The Modern Alternative: Value Semantics via std::variant
If your polymorphic types are known at compile-time (which is true for the vast majority of cases), you can completely eliminate pointers, heap allocations, and vptrs by combining std::variant with std::visit.
Here is the clean, high-performance alternative:
#include <iostream>
#include <vector>
#include <variant>
#include <string>
// No base class, no virtual keywords, no inheritance required!
class Car {
std::string name;
public:
Car(std::string n) : name(std::move(n)) {}
void honk() const { std::cout << name << " goes Honk!\n"; }
void reverse() const { std::cout << name << " reverses.\n"; }
};
class MotorBike {
std::string name;
public:
MotorBike(std::string n) : name(std::move(n)) {}
void honk() const { std::cout << name << " Beep!\n"; }
void reverse() const { std::cout << name << " cannot easily reverse.\n"; }
};
int main() {
// Define a variant that can hold either a Car OR a MotorBike
using VehicleVariant = std::variant<Car, MotorBike>;
std::vector<VehicleVariant> vehicles;
// NO POINTERS, NO HEAP ALLOCATIONS, ONLY FLAT VALUES!
vehicles.emplace_back(Car("Corvette C8"));
vehicles.emplace_back(Car("Ferrari F40"));
vehicles.emplace_back(MotorBike("Yamaha YZ"));
vehicles.emplace_back(MotorBike("BMW R1200GS"));
// Use std::visit to handle all variants independent of type
for (const auto& v : vehicles) {
std::visit([](const auto& vehicle) {
vehicle.honk();
}, v);
}
return 0;
}
std::variant from C++17
std::any and std::variant are C++17 features. For std::any we only need to remember that it is slower, happens at runtime, so let’s not prefer it.
Let’s stick to std::variant which is a safe Union as a feature. It can only hold types listed in the template.
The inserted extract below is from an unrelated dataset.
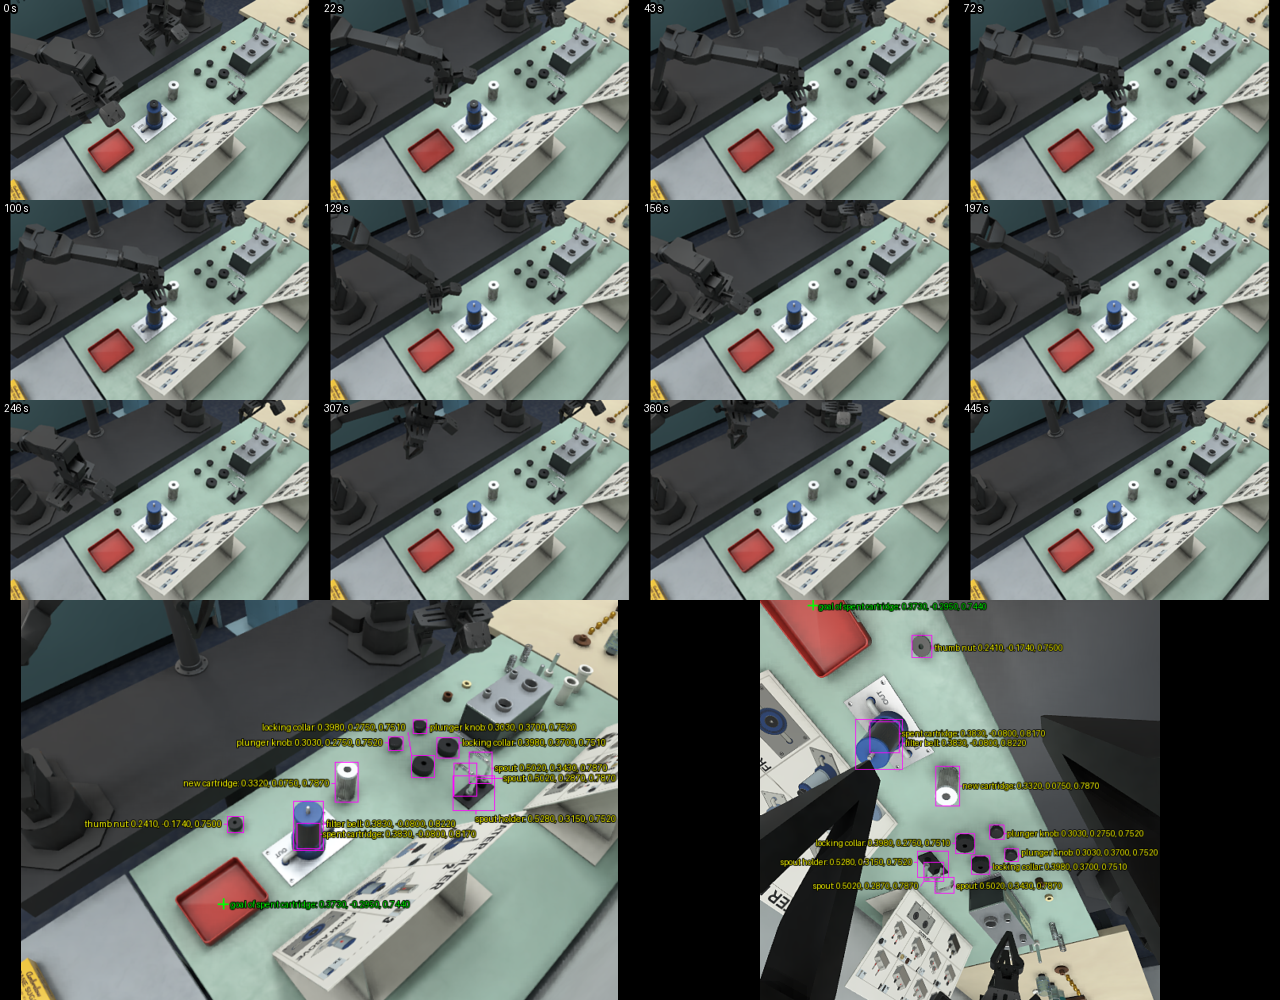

It uses the stack (fixed size) and it is faster (fixed size, no heap). Also it is checked at compile-time and for runtime it checks a hidden index to see which template is being used.
With std::visit we can visit every object of the variant, independent of the type and it will be handled in compile time for optimized dispatching (since type is already known).
Why This is Drastically Better
Value semantics radically outperform classic OOP by keeping data tightly packed in contiguous memory, completely eliminating heap allocations and the hidden 8-byte vptr overhead. OOP scatters pointers, it destroyes cache locality and avoids compiler inlining due to runtime dispatch .
std::variant guarantees strictly safe, pointer-free code that the compiler can fully optimize.
Summary
By embracing value semantics, you treat your classes like regular data values. You get rid of the messy management of heap pointers, avoid errors and gain performance.